Prime Minister James Marape has outlined the Economic Transformation and Implementation Pillars of the PNG Reset@50 Roadmap, describing them as “the engine room of growth, jobs, and national productivity for the next 20 years.”
The roadmap sets a vision for Papua New Guinea’s economic and social development through evidence-based governance, private sector-led growth, land reform, public service efficiency, and strengthened project delivery systems.
Driving Evidence-Based Governance and Digital Identity
Prime Minister Marape stressed that progress requires decisions grounded in data rather than sentiment. “For too long, we have made decisions based on feelings. The Roadmap insists on evidence, cost-benefit analysis, and measurable outcomes,” he said.
The government plans to enforce mandatory evidence-based Cabinet submissions, strengthen the Parliamentary Budget Office, establish independent extractive and infrastructure advisory councils, and provide public access to national statistics.
A key focus is completing a universal National Identification (NID) system integrated across government, enabling inclusive finance, social protection, and secure identification.

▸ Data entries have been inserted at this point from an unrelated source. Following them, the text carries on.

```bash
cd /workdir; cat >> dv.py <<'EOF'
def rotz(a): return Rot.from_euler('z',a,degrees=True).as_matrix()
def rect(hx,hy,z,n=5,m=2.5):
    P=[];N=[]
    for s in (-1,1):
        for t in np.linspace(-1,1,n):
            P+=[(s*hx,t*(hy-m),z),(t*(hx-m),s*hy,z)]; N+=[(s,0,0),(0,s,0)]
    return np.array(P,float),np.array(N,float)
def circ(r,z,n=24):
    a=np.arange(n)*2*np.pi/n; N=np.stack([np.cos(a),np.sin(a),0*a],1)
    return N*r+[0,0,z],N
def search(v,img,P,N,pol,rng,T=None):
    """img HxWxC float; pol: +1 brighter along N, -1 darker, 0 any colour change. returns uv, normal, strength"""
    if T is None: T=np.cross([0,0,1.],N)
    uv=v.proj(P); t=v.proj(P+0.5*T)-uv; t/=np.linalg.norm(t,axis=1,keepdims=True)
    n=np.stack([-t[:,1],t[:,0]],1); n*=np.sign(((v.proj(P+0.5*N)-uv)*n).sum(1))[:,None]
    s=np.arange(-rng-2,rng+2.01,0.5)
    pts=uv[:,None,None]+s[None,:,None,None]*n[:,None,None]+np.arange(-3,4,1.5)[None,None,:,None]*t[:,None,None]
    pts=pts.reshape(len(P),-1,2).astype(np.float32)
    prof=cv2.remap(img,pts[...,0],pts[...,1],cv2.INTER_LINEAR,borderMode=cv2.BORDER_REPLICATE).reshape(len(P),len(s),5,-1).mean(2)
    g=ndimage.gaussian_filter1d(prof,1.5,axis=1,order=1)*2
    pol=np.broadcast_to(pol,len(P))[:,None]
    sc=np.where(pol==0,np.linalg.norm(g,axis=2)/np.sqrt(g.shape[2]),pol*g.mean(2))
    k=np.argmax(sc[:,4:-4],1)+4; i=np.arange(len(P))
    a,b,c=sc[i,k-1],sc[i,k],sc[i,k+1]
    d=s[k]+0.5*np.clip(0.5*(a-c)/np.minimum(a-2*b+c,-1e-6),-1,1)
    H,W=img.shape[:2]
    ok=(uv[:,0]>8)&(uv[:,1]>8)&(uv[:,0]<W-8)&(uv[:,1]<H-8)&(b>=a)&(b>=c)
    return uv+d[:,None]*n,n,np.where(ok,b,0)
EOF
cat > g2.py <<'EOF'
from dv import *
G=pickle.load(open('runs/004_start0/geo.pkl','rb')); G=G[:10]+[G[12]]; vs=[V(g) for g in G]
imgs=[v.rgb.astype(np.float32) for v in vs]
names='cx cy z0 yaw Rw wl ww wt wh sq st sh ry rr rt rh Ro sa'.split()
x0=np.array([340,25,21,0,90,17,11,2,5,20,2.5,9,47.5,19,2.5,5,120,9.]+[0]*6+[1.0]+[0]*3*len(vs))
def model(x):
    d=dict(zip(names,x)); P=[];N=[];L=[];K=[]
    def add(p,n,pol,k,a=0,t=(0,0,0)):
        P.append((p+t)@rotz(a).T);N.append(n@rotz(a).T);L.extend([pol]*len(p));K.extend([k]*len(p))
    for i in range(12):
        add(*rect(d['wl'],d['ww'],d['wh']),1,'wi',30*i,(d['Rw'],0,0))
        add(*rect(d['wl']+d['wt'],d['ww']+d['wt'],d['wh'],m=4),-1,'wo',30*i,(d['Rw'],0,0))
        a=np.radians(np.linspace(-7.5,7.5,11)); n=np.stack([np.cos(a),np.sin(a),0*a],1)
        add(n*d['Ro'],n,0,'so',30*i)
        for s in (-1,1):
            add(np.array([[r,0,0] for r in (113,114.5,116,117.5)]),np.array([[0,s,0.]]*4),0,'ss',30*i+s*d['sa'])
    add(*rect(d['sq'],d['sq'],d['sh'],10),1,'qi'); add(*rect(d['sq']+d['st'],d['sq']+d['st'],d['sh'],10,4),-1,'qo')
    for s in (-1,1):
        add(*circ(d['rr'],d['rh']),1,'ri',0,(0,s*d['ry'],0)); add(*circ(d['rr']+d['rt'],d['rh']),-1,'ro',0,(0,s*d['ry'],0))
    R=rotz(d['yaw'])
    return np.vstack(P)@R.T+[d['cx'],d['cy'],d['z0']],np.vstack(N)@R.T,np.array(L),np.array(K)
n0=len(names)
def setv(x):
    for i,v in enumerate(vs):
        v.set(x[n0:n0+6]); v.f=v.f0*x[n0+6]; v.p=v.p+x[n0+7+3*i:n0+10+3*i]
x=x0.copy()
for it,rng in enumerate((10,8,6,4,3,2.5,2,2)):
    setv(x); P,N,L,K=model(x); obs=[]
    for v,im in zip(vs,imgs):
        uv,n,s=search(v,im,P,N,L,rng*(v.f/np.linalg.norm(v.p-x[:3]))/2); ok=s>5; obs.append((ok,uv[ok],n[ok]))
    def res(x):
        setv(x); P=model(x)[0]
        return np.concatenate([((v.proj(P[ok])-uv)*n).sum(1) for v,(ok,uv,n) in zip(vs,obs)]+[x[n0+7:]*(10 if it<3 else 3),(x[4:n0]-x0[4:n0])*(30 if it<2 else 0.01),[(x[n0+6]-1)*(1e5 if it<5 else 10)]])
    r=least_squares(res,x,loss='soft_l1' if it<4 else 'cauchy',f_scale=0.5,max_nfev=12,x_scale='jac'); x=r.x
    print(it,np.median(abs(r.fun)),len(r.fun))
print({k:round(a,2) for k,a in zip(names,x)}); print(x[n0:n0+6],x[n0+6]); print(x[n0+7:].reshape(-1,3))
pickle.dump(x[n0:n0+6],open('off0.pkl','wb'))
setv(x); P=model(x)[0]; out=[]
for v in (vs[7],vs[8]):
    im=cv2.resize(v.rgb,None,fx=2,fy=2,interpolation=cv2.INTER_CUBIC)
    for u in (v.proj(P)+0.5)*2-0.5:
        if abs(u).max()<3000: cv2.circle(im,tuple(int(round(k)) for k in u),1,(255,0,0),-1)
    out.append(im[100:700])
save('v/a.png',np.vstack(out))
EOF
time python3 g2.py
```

Enshrining Private Sector–Led, Government-Facilitated Growth
The Prime Minister reiterated that private sector-led growth must remain the foundation of PNG’s economy. “Government must facilitate, not suffocate, Private Sector growth. The Roadmap reinforces this principle as official Policy,” PM Marape said.
Planned measures include a national policy confirming the private sector as the engine of growth, major regulatory reforms to reduce red tape, accelerated resource projects with strong environmental safeguards, state-owned enterprise reform, modernisation of agriculture, and regional visa access for PNG citizens.
Land Reforms to Unlock Housing and Agriculture
Land reform is another key pillar, focusing on freeing up land for development through voluntary and respectful customary land registration systems.
“Land is our greatest blessing. But unused land is not productive land. With voluntary best-practice land reforms, we will unlock land for Housing, Agriculture, and SMEs while respecting customary ownership,” PM Marape said.
Reforming the Public Service
The roadmap identifies unproductive bureaucracy, duplication, and payroll abuses as major obstacles. PM Marape revealed that the government has already begun payroll cleansing, uncovering more than 4,000 unattached employees.
“This is just the beginning. A whole-of-Government functional audit will remove duplication, improve integrity, and link pay to performance,” he said.
Building a Strong Delivery System
To ensure reforms are implemented effectively, the government plans to establish a centralised Project Management Unit and fully activate the National Monitoring and Coordination Authority.
“Monitoring and delivery have been the greatest weaknesses of successive Governments. It ends now. Every Kina spent must hit the development target,” PM Marape said.
A Nation Positioned for Growth
PM Marape concluded by emphasising PNG’s long-term economic ambitions. The nation is targeting a K200 billion economy by 2029–2030 and aims to become “a prosperous, wise, and wealthy society by 2050.”